Sin City’s Sideman: Matt Cartsonis
Matt Cartsonis: Sin City’s Sideman
by Courtney Sudbrink, Editor
Whether he’s pickin’ Pete Seeger’s banjo, singing with Emmylou Harris or rescuing a boatload of Cuban refugees, Matt Cartsonis always manages to fly under the radar. Quite possibly the music industry’s equivalent to Dean Moriarty (the unlikely hero and exceptionally cool sidekick in Jack Kerouac’s On the Road), Matt Cartsonis is a character whose legendary tales are so far from the realm of normal experience, one hell of a book could be written about his adventures and misadventures across the vast landscape of American music.
When I was a Cowboy by Matt Cartsonis (Ledbelly cover)
When Bob Dylan, Brian Wilson, Glen Campbell, Warren Zevon, Lucinda Williams and Steve Martin are just some of the people a musician has played with, he must be good at what he does. And nothing could be truer than in the case of Matt Carsonis. The last of a rare breed, he is one of the few musicians in Los Angeles, who finds himself most at home in the background, accompanying others’ greatness.

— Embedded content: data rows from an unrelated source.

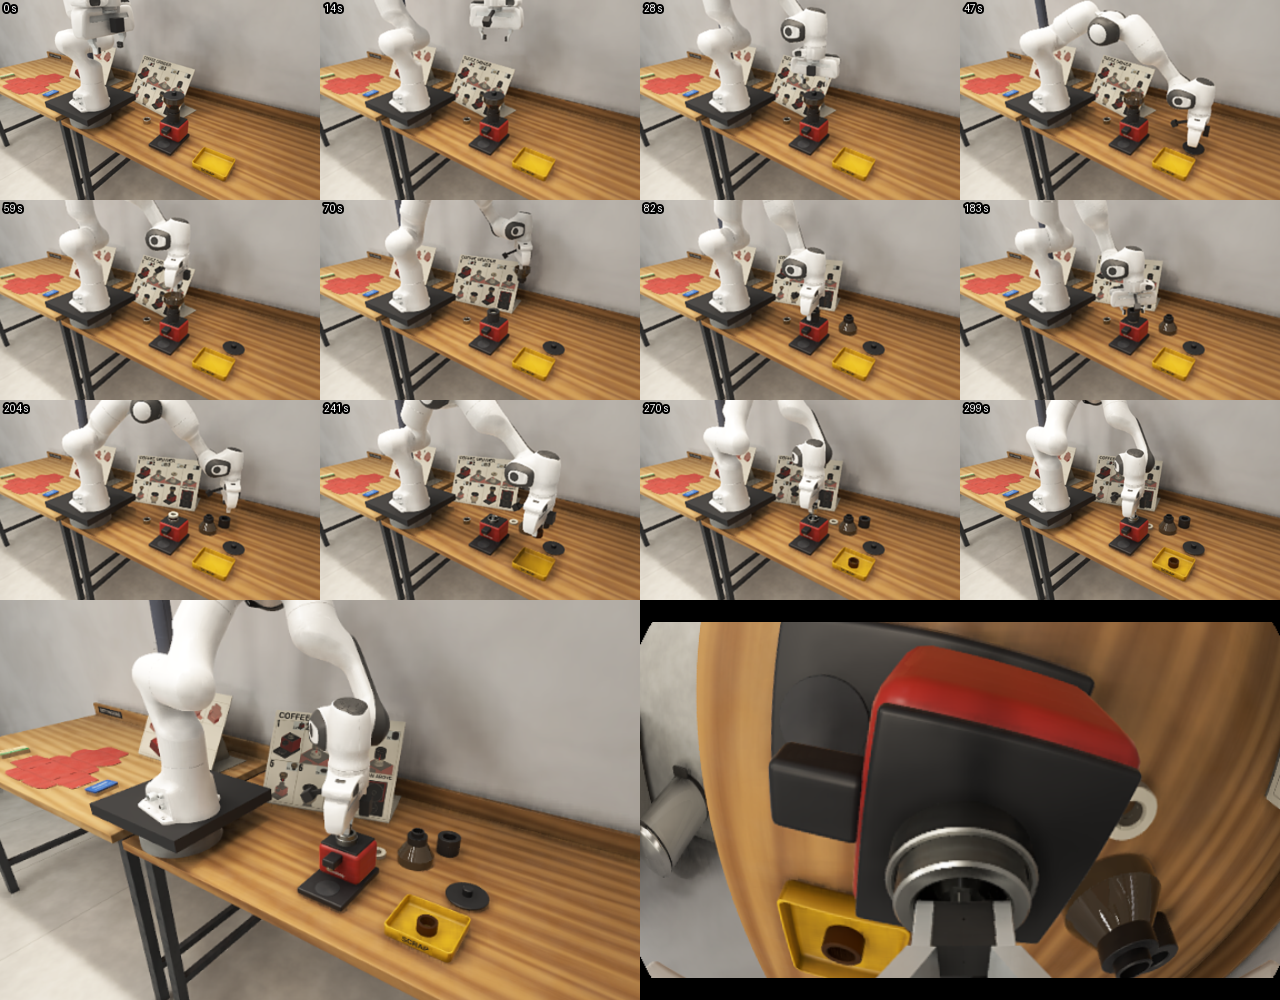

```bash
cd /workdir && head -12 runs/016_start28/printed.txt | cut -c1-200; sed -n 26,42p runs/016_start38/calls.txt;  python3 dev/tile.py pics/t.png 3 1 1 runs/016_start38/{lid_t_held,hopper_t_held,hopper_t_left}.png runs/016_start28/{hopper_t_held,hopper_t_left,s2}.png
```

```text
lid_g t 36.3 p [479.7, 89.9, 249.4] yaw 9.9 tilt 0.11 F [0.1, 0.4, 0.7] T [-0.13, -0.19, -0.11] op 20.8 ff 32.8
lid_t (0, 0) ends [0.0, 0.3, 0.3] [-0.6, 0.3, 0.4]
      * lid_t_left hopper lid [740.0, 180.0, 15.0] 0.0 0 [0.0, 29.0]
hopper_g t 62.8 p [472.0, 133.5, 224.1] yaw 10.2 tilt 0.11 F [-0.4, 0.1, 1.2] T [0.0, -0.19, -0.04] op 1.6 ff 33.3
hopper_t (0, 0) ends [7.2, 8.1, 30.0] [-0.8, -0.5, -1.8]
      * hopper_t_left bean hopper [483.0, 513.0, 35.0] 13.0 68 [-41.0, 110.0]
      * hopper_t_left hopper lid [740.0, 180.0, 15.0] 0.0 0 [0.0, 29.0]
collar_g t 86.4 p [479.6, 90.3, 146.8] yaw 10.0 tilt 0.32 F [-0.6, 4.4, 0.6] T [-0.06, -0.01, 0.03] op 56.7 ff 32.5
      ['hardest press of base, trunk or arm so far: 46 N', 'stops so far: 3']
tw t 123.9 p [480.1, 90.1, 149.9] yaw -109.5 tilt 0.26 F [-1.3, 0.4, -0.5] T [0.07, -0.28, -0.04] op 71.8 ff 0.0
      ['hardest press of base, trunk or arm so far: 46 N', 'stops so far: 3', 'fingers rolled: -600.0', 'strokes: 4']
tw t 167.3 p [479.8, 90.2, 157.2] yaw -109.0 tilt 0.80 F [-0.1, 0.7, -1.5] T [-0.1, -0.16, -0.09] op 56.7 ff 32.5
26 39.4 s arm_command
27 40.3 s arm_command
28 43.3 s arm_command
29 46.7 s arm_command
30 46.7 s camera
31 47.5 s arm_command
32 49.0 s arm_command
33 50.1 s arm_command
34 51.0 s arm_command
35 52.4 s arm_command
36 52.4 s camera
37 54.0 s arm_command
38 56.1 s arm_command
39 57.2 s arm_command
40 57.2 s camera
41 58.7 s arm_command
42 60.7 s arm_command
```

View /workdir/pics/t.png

A true “musician’s musician,” this laid-back and humble picker is never far off in the shadows of whatever legendary artist he finds himself working with. Though his name may not be known by most, when it comes to the artists who’ve shaped our musical roots, Matt Cartsonis has certainly played an important supporting role. But what sets him apart, is not only the unique ability to play anything at any given moment, but also his genuine good nature and humility.
An Arizona native, Cartsonis began his immersion into Americana at the age of four, when his mother gave him a copy of Woody Guthrie’s Songs To Grow on For Mother and Child, an album he cites as the foundation of his musical education. Though his exposure to acoustic standards at such a young age may helped carve Cartsonis’ path in life, it seems, like Guthrie, he was born to play roots music and destined for a life filled with never ending stories.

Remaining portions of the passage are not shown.